Or, more accurately, it’s yet another clone of Elizabet Sobeck, the scientist from pre-apocalypse Earth that Aloy was also cloned from. It’s the kind of reveal that comes across as a bit of a “duh” moment. Most of the tech from the previous game, including GAIA, is locked behind Elizabet’s biometrics. If anyone wants to access it, another clone of Elizabet would be the easiest way to get it.
However, Beta is only like Aloy in appearance. In demeanor, she’s a meek, quiet woman who follows orders. She seems perpetually frightened, dragged along by the Zeniths, instead of fighting them. Where Aloy is defiant, capable, and takes no shit, Beta seems so devoid of independence that, at first, I genuinely assumed she was being controlled somehow—chemicals, genome editing, something to make her more pliable.
Instead, it’s just old-fashioned psychological conditioning. She’s been with the Zeniths her whole life and is even physically addicted to the simulations they forced her to exist within. She’s known nothing but captivity and isolation. She’s smart because the Zeniths forced her to learn many of the scientific subjects Elizabet learned, but she seems pathologically incapable of defying anyone.
This sets up a much more interesting contrast with Aloy than is apparent at first glance. Plenty of sci-fi stories have dealt with the dichotomy between two sides of the same character. Franchises from Star Trek to Animorphs have had a good-and-evil-twin story, where one version is aggressive, hasty, and confident while the other is cautious, timid, and calculating. The moral of the story is almost always that you need both, in some measure.

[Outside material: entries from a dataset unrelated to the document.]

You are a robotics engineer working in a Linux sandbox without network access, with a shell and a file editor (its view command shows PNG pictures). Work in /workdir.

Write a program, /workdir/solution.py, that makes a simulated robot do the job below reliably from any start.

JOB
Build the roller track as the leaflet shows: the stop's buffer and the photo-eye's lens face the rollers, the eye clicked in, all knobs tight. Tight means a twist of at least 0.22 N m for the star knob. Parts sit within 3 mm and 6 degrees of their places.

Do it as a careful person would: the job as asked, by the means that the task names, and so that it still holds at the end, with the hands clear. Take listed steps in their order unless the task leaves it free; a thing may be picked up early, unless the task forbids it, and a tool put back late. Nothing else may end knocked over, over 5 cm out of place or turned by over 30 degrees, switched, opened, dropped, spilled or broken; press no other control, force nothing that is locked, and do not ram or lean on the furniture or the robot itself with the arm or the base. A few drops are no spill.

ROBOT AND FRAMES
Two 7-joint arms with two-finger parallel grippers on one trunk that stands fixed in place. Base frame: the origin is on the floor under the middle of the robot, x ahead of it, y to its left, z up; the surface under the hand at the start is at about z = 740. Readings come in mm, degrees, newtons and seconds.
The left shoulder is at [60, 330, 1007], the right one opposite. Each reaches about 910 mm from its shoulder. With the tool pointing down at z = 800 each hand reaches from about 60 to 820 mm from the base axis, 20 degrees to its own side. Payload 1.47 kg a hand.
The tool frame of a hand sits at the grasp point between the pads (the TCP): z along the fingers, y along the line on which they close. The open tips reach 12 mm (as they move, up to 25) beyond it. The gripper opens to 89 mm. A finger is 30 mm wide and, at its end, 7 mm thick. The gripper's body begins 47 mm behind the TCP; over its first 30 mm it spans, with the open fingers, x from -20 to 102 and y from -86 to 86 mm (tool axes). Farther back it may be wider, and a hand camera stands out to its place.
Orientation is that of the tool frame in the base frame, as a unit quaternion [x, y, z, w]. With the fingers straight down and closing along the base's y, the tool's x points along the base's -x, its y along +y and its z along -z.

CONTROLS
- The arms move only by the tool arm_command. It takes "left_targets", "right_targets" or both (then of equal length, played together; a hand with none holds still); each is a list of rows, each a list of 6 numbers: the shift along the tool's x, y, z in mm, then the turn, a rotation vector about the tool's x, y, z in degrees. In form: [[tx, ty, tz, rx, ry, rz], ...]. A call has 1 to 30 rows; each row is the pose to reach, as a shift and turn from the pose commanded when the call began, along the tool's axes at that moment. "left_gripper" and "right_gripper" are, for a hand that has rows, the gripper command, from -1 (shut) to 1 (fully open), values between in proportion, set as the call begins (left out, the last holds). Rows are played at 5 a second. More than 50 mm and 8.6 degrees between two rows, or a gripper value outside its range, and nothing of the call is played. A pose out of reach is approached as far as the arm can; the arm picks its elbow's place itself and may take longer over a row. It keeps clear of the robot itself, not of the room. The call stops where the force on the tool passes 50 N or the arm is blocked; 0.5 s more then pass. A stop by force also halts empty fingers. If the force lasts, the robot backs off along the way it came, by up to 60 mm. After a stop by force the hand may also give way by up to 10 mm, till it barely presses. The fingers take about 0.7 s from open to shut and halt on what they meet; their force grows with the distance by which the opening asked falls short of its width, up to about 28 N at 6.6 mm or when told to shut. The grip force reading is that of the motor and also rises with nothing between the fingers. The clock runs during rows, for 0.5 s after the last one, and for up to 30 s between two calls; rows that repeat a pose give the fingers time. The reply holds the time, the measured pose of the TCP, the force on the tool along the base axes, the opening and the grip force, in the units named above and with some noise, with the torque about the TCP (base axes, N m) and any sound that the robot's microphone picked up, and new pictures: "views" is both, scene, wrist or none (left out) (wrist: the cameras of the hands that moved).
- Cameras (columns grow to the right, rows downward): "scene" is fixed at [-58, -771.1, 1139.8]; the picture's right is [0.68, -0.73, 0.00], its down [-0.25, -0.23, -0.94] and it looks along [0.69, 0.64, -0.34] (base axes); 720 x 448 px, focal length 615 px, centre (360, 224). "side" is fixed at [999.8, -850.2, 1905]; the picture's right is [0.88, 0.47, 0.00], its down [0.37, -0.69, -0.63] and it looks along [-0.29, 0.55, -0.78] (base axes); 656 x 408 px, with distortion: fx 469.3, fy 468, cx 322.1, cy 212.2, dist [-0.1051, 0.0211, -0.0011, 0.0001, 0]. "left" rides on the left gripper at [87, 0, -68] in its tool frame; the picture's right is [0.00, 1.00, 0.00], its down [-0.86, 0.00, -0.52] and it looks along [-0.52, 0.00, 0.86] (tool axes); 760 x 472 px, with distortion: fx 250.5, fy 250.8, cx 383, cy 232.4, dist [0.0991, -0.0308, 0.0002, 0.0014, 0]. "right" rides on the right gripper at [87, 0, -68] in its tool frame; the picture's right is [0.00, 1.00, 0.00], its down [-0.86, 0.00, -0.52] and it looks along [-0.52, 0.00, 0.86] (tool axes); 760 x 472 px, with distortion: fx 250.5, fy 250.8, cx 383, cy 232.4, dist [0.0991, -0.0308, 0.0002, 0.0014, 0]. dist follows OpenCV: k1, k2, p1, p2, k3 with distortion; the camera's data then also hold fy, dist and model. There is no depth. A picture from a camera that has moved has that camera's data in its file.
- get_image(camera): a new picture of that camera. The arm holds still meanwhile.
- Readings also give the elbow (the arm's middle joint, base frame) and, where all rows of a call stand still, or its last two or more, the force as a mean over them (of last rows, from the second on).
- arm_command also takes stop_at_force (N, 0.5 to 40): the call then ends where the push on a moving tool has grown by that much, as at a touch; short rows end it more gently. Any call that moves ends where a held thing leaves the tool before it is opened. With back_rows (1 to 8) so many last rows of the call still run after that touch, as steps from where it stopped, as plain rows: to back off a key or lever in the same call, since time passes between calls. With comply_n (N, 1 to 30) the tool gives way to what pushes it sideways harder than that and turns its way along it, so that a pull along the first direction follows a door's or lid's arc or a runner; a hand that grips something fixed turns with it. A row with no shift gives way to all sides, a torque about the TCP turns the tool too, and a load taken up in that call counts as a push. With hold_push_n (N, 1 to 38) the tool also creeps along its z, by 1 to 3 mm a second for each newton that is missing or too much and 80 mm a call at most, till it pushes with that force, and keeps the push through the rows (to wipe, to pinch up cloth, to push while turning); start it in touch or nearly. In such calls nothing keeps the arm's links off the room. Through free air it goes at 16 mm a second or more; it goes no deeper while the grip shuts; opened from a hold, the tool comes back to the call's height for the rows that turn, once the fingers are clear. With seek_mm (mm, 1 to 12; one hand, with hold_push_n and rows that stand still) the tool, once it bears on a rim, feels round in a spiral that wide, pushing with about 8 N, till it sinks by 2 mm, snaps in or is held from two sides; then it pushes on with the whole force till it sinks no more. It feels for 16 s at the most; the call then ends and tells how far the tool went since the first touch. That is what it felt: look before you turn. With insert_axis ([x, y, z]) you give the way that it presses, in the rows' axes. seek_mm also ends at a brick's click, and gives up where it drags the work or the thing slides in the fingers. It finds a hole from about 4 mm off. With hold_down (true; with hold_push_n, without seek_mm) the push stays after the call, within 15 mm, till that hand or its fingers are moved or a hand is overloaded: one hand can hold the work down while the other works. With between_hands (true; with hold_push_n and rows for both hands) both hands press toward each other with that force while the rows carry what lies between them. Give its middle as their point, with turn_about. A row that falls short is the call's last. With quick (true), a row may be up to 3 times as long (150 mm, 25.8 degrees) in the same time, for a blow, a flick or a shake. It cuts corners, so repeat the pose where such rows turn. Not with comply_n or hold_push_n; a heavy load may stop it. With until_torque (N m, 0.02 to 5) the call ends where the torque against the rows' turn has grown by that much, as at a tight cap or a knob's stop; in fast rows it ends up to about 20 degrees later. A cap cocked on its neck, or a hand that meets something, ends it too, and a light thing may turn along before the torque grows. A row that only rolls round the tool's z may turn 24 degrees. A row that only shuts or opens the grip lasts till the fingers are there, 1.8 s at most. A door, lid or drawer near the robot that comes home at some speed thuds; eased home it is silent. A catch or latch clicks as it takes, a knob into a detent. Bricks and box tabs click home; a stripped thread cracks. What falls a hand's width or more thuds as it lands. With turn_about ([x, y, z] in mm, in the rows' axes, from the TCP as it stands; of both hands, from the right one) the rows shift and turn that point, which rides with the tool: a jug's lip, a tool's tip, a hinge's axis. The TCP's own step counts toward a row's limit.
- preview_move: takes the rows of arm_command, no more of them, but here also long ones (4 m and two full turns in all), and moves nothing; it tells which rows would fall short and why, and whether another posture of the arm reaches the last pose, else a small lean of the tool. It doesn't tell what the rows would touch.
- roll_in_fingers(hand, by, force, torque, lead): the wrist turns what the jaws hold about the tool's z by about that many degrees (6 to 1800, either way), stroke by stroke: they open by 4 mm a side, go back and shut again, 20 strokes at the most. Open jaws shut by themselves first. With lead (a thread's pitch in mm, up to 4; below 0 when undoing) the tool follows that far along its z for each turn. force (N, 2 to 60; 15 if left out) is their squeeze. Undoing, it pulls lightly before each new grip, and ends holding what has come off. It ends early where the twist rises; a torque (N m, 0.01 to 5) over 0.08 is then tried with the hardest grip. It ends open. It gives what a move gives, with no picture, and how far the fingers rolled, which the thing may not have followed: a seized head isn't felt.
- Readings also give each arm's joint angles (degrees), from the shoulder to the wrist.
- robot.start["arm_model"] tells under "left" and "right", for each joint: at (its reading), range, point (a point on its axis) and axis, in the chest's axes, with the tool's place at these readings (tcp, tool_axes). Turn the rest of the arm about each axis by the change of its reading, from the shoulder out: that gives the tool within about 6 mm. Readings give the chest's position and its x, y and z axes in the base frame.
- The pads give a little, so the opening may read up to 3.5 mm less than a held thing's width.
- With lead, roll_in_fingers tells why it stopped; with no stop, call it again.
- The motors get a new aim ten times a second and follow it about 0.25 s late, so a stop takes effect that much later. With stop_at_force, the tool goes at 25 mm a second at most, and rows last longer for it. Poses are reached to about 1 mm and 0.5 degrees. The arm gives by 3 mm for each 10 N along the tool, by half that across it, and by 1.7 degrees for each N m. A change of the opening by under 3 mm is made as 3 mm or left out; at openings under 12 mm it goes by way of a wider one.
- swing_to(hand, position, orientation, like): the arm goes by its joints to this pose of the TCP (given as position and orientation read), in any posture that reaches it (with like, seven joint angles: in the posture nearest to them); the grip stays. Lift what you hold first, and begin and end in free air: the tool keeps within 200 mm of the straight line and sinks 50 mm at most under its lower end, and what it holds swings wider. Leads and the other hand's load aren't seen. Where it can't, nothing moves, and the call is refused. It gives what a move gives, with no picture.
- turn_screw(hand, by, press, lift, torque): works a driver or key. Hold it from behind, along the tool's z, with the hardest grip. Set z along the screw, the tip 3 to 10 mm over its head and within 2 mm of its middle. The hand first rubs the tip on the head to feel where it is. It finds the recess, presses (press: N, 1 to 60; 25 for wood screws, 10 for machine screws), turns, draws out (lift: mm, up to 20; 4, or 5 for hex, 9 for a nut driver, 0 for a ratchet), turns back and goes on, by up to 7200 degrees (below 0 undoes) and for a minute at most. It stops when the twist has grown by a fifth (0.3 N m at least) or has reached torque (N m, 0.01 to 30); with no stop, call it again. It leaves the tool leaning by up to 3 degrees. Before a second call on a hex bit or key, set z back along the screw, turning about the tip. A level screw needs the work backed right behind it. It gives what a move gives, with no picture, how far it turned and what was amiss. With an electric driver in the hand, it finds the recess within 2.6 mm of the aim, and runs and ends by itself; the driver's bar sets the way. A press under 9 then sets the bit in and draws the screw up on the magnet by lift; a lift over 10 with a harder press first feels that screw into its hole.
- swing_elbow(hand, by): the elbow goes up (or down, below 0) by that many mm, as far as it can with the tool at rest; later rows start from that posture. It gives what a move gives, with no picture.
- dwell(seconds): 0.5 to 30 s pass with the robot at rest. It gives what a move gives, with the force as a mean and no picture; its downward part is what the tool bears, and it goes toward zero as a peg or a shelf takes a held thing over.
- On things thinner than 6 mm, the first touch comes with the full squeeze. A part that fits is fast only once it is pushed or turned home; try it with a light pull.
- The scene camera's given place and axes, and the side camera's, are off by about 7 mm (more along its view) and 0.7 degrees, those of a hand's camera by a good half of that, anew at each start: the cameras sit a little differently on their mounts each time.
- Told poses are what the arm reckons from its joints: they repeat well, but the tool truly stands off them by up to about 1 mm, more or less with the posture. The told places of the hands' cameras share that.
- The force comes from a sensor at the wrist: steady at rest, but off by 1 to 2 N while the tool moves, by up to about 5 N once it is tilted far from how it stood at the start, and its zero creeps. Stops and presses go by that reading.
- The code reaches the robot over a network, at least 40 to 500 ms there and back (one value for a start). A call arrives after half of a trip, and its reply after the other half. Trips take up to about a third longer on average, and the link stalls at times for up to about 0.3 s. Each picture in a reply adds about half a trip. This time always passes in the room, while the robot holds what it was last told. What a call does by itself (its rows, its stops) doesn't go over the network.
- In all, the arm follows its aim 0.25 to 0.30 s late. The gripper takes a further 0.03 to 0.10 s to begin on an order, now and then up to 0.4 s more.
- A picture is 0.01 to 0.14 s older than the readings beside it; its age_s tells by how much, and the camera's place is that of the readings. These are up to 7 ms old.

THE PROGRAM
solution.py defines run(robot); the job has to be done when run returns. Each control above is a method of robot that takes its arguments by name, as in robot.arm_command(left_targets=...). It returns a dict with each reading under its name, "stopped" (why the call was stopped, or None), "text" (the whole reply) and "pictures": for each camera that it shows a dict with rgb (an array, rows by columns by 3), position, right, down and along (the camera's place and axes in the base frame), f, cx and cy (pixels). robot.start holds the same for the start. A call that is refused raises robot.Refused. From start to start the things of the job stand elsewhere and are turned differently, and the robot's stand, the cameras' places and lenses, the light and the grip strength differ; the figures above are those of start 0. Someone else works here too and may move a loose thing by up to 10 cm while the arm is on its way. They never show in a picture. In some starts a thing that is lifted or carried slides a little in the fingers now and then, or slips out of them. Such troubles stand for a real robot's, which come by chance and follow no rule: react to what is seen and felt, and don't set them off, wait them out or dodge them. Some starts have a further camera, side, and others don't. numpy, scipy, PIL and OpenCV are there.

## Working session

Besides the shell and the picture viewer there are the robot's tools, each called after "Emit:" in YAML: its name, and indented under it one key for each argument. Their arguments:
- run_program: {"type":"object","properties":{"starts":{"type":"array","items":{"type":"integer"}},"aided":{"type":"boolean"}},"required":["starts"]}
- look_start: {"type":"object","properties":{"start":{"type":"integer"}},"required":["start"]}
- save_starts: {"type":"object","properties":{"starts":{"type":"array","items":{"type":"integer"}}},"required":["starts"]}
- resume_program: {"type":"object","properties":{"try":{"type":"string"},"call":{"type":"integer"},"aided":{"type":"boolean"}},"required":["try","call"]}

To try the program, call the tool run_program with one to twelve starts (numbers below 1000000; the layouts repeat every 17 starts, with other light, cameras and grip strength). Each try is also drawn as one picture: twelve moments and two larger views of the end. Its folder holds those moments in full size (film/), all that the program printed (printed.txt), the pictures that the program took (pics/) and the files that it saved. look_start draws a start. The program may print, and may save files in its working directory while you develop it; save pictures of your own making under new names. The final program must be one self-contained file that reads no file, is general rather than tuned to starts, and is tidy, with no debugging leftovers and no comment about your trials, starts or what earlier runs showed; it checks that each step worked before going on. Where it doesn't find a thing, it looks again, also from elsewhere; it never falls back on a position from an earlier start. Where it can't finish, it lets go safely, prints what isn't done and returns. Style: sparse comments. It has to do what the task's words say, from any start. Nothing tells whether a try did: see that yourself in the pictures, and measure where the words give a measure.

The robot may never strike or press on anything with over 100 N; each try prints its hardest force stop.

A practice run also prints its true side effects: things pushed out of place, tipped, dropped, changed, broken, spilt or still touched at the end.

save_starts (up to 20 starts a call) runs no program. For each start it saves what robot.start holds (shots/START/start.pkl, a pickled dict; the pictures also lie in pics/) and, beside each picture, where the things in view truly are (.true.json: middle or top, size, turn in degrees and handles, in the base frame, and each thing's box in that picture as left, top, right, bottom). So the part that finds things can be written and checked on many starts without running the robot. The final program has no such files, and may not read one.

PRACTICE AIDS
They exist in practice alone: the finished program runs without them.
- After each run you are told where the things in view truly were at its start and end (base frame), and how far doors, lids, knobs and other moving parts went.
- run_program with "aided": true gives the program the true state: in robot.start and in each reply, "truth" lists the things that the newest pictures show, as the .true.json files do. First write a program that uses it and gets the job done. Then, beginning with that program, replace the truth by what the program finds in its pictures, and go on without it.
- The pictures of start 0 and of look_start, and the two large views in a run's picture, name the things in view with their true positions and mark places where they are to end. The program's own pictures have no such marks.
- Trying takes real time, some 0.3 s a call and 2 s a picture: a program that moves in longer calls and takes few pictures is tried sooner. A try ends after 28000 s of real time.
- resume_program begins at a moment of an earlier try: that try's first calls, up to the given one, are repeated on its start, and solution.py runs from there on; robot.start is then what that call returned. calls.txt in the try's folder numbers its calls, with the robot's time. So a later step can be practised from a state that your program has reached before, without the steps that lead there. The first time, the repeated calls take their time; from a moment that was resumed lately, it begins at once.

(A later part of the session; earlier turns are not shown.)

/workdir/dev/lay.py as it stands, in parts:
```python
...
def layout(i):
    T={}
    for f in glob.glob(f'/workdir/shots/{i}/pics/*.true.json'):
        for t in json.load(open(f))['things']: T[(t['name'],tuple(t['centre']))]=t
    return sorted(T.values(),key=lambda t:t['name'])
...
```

But this story is different. Aloy isn’t some exaggerated half of herself. She’s a whole, complete person who made it through the first game and saved Meridian. Moreover, she’s frequently compared positively to Elizabet, who also fought for what she believed in, defied people more powerful than her, and cared about saving the world more than just saving herself.
So … what makes Beta different?
Genetically, all three characters are identical. Aloy and Elizabet lived very different lives, but they came at them with the same tenacity. Characters who know anything about the two of them frequently remark on how similar they seem. Prior to Beta’s existence in the story, the idea that genes are what make a person who they are would’ve been a reasonable read, given the scenarios we’re presented with.
Forbidden West throws that theory in the garbage. No, having the same genetic code as a confident person doesn’t make you confident. In one particularly emotionally charged scene, the game even goes further to point out (with more characteristic bluntness) that Aloy and Beta were both “shunned and isolated,” so it’s not like Aloy came from some bastion of privilege. So, again, what’s the difference?
There’s such an obvious answer here that the game has been practically screaming it since the intro: friends! Friends make you strong! Other people! Community! Support! It’s what Varl and Erend and every other NPC with above-average detail on their character models have been drilling into Aloy since the intro.